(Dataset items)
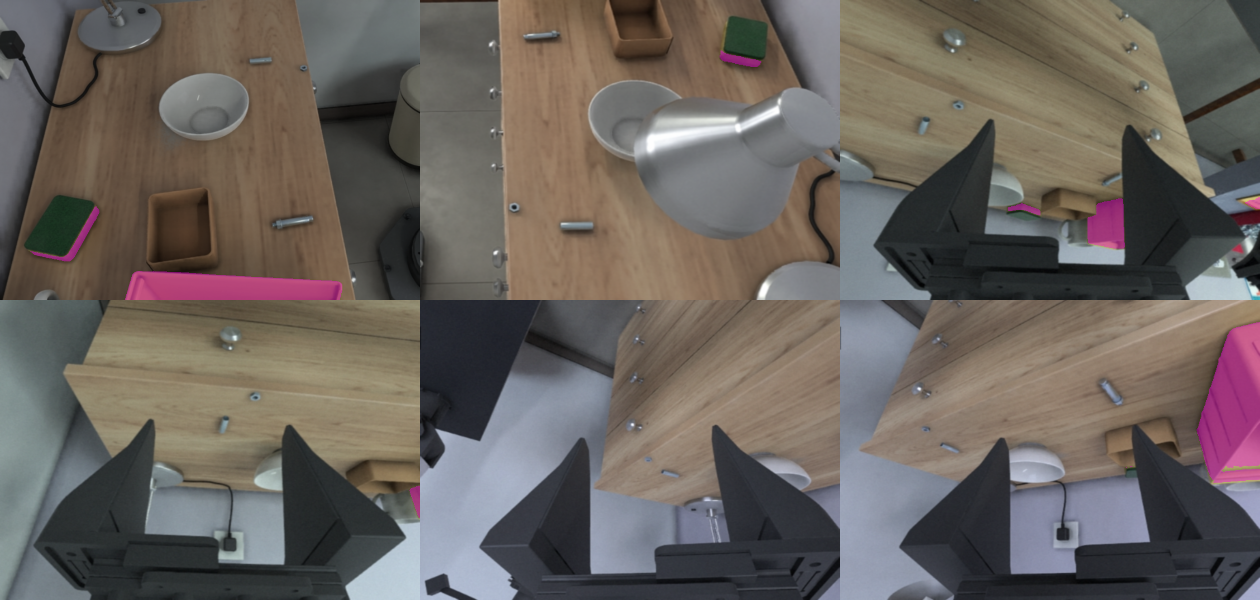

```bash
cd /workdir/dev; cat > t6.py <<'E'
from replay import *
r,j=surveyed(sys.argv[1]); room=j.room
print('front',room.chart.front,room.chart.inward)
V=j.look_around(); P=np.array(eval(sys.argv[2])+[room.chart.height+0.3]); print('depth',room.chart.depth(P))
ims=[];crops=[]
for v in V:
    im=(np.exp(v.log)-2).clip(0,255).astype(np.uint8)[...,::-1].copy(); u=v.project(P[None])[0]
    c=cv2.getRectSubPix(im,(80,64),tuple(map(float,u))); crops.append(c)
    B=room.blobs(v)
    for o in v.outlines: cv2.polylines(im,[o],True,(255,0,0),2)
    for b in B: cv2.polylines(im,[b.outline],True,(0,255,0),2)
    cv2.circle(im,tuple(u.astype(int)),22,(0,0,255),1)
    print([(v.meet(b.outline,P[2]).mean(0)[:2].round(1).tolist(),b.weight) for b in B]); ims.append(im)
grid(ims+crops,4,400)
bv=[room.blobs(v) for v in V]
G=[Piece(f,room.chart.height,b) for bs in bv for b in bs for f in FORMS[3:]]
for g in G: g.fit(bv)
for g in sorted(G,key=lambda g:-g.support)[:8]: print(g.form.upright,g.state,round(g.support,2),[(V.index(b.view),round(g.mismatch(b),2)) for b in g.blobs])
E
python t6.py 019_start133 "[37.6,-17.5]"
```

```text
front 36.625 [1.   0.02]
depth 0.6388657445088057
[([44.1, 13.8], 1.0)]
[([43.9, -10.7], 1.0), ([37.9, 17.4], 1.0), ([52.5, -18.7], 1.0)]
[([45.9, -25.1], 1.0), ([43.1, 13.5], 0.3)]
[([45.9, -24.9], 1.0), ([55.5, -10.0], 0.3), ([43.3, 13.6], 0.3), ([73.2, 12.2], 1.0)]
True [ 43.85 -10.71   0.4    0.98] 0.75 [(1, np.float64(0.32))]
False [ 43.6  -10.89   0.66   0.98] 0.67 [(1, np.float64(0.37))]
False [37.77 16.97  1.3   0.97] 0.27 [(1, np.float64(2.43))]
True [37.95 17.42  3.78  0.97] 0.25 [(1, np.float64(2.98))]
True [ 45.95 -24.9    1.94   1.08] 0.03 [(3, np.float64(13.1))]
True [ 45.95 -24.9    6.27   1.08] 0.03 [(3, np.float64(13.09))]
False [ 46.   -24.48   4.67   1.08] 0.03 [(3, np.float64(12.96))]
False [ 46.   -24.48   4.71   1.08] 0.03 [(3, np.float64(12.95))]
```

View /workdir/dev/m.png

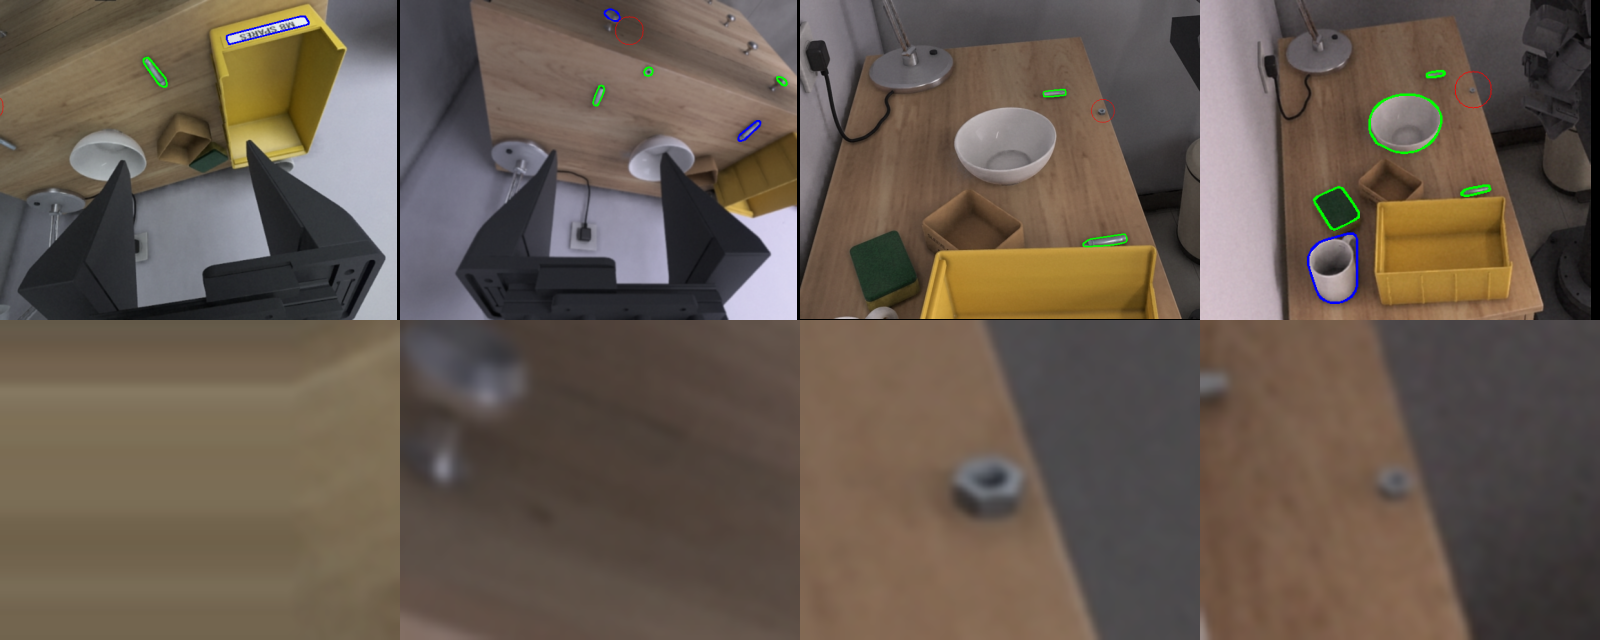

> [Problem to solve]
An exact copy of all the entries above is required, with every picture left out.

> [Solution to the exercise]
```bash
cd /workdir/dev; cat > t6.py <<'E'
from replay import *
r,j=surveyed(sys.argv[1]); room=j.room
print('front',room.chart.front,room.chart.inward)
V=j.look_around(); P=np.array(eval(sys.argv[2])+[room.chart.height+0.3]); print('depth',room.chart.depth(P))
ims=[];crops=[]
for v in V:
    im=(np.exp(v.log)-2).clip(0,255).astype(np.uint8)[...,::-1].copy(); u=v.project(P[None])[0]
    c=cv2.getRectSubPix(im,(80,64),tuple(map(float,u))); crops.append(c)
    B=room.blobs(v)
    for o in v.outlines: cv2.polylines(im,[o],True,(255,0,0),2)
    for b in B: cv2.polylines(im,[b.outline],True,(0,255,0),2)
    cv2.circle(im,tuple(u.astype(int)),22,(0,0,255),1)
    print([(v.meet(b.outline,P[2]).mean(0)[:2].round(1).tolist(),b.weight) for b in B]); ims.append(im)
grid(ims+crops,4,400)
bv=[room.blobs(v) for v in V]
G=[Piece(f,room.chart.height,b) for bs in bv for b in bs for f in FORMS[3:]]
for g in G: g.fit(bv)
for g in sorted(G,key=lambda g:-g.support)[:8]: print(g.form.upright,g.state,round(g.support,2),[(V.index(b.view),round(g.mismatch(b),2)) for b in g.blobs])
E
python t6.py 019_start133 "[37.6,-17.5]"
```

```text
front 36.625 [1.   0.02]
depth 0.6388657445088057
[([44.1, 13.8], 1.0)]
[([43.9, -10.7], 1.0), ([37.9, 17.4], 1.0), ([52.5, -18.7], 1.0)]
[([45.9, -25.1], 1.0), ([43.1, 13.5], 0.3)]
[([45.9, -24.9], 1.0), ([55.5, -10.0], 0.3), ([43.3, 13.6], 0.3), ([73.2, 12.2], 1.0)]
True [ 43.85 -10.71   0.4    0.98] 0.75 [(1, np.float64(0.32))]
False [ 43.6  -10.89   0.66   0.98] 0.67 [(1, np.float64(0.37))]
False [37.77 16.97  1.3   0.97] 0.27 [(1, np.float64(2.43))]
True [37.95 17.42  3.78  0.97] 0.25 [(1, np.float64(2.98))]
True [ 45.95 -24.9    1.94   1.08] 0.03 [(3, np.float64(13.1))]
True [ 45.95 -24.9    6.27   1.08] 0.03 [(3, np.float64(13.09))]
False [ 46.   -24.48   4.67   1.08] 0.03 [(3, np.float64(12.96))]
False [ 46.   -24.48   4.71   1.08] 0.03 [(3, np.float64(12.95))]
```

View /workdir/dev/m.png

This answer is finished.